Daniel R. McLeod, Atty. Gen., Julian L. Johnson, Asst. Atty. Gen., Suggs & McCutcheon, Conway, for appellant.

H. T. Abbott, Conway, for respondent.

MOSS, Justice.

Park R. Owens, the respondent herein, instituted this action seeking to recover from the South Carolina State Highway Department, the appellant herein, for damage to his farm land in Horry County, South Carolina, alleged to have been caused by the negligence of the appellant in the construction and relocation of a part of Highway No. 707.

The respondent is the owner of a tract of farm land located near the City of Myrtle Beach and the Myrtle Beach Army Air Force Base; the said farm being situated on the northeastern side of said Air Force Base and between U. S. Highway No. 501, this being the dual lane highway from Conway to Myrtle Beach, and the old highway from Conway via Socastee to Myrtle Beach, designated as Highway No. 707. A portion of the old Highway No. 707, between Socastee and Myrtle Beach, was located in close proximity to the Air Force Base property owned by the United States Government. Sometime prior to the year 1955, the United States Government decided to reactivate the Air Base at Myrtle Beach and in connection therewith desired to lengthen or extend the existing aircraft runways. This proposed extension of the runways would embrace a portion of old Highway No. 707. The appellant refused to close this portion of the highway, even though request therefor was made by the United States Government. It appears that the City of Myrtle Beach was vitally interested in the reactivation of the Air Base and was willing to assist in any way possible in bringing about this desired result. After the route for the relocation of the said highway was made, with the apparent approval of the appellant, the City of Myrtle Beach obtained, in its name, rights of way seventy-five feet in width, including one from the respondent. The relocated part of Highway No. 707 would by-pass the Air Force Base property and connect the old Highway No. 707 with the dual lane Highway No. 501 at point just south of the city limits of Myrtle Beach.

It is undisputed that the plans and specifications for the construction of the relocated highway were prepared by the Corps of Engineers of the United States Government. The road was actually constructed under a contract made by the United States Corps of Engineers with Ray Construction Company of Charlotte, North Carolina, and the contract price for such construction was paid by the Department of Defense of the Government. One of the engineers of the government supervised this road construction along with other construction work being done at the Air Base. When the initial construction of the relocated road was completed in August, 1955, it was tendered to the appellant so that the portion of the old highway could be closed in order to extend the aircraft runways at the Air Base. The appellant refused to accept the road because the pavement surface thereof was too rough. Thereafter, the Corps of Engineers let another contract and overlaid the original pavement surface with a new surface. After the resurfacing of said road, the appellant did, on June 8, 1956, accept the reconstructed highway from the Corps of Engineers of the Government and took over such for maintenance.

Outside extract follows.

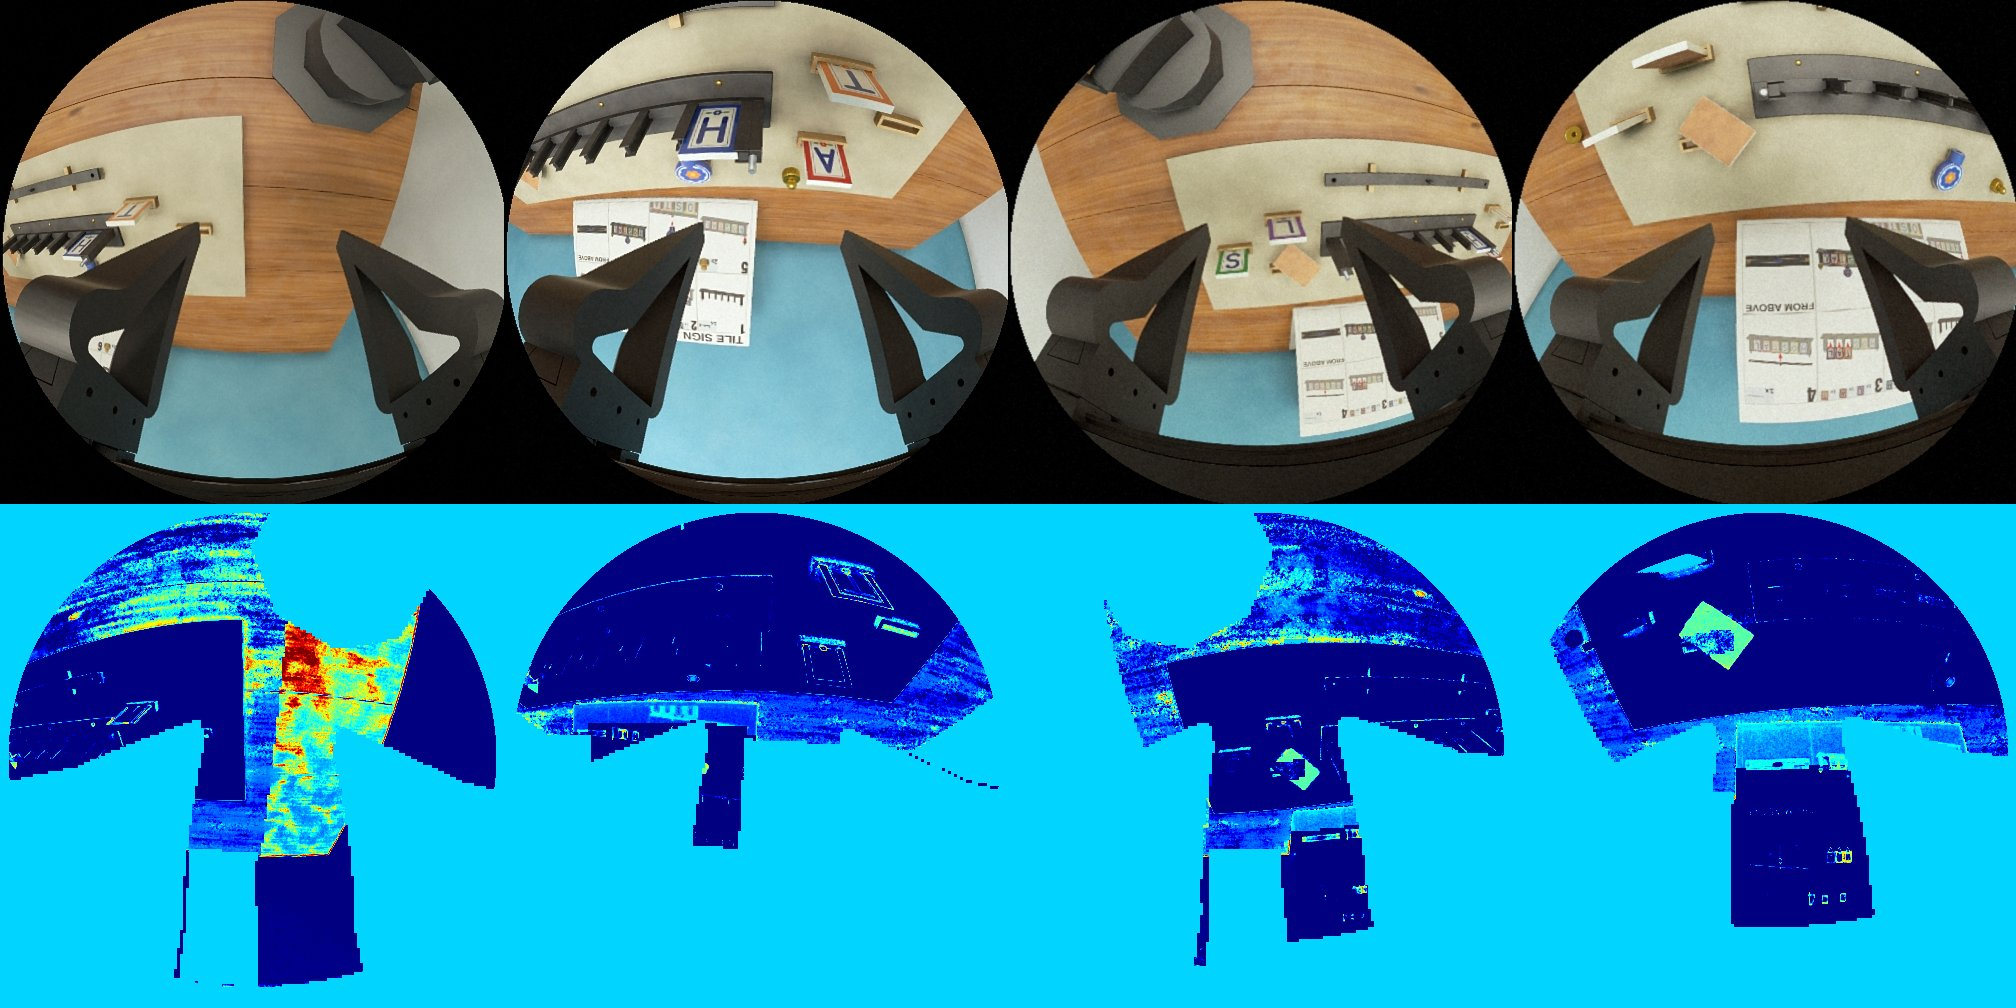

The complaint of the respondent alleges, inter alia, that the appellant located Highway No. 707, connecting such with U. S. Highway No. 501, and constructed the said road over property of the respondent; that in constructing this said road, the appellant filled in a roadbed, the level of which was five to six feet above the respondent's property; that ditches were cut along each side of this embankment or roadbed for the purpose of carrying off water from the highway; that the appellant was negligent in the construction of these ditches in that they were not of sufficient width or depth to drain and carry away the water which the construction of the roadbed caused to be impounded along the sides of said highway. It is further alleged that by reason of the negligence of the appellant in failing to construct adequate ditches sufficient in depth and width to carry off the water, which the elevated roadbed caused to collect on the sides of the highway, that the impounded water was cast over and upon the respondent's property in great volume, causing his property to be completely inundated, and not only destroying the crops upon said lands, but caused the farm land to be unfit for cultivation. It was further alleged that in constructing the raised roadbed through the respondent's land, the natural flow of surface water was obstructed, and because of the negligent failure to contruct adequate drainage ditches, the said water was impounded on said land rendering the same useless, unfit for cultivation, and permanently damaging the same. It was further alleged that when the appellant constructed relocated Highway No. 707, it failed to provide proper drainage for the surface water cast off of U. S. No. 501, and such water was carried down the side of said Highway No. 707 and was emptied into and upon the land of the respondent. It is further alleged that since the relocation and construction of Highway No. 707, the respondent has had several crops totally destroyed by the water which had been cast upon his property by the negligent acts of the appellant.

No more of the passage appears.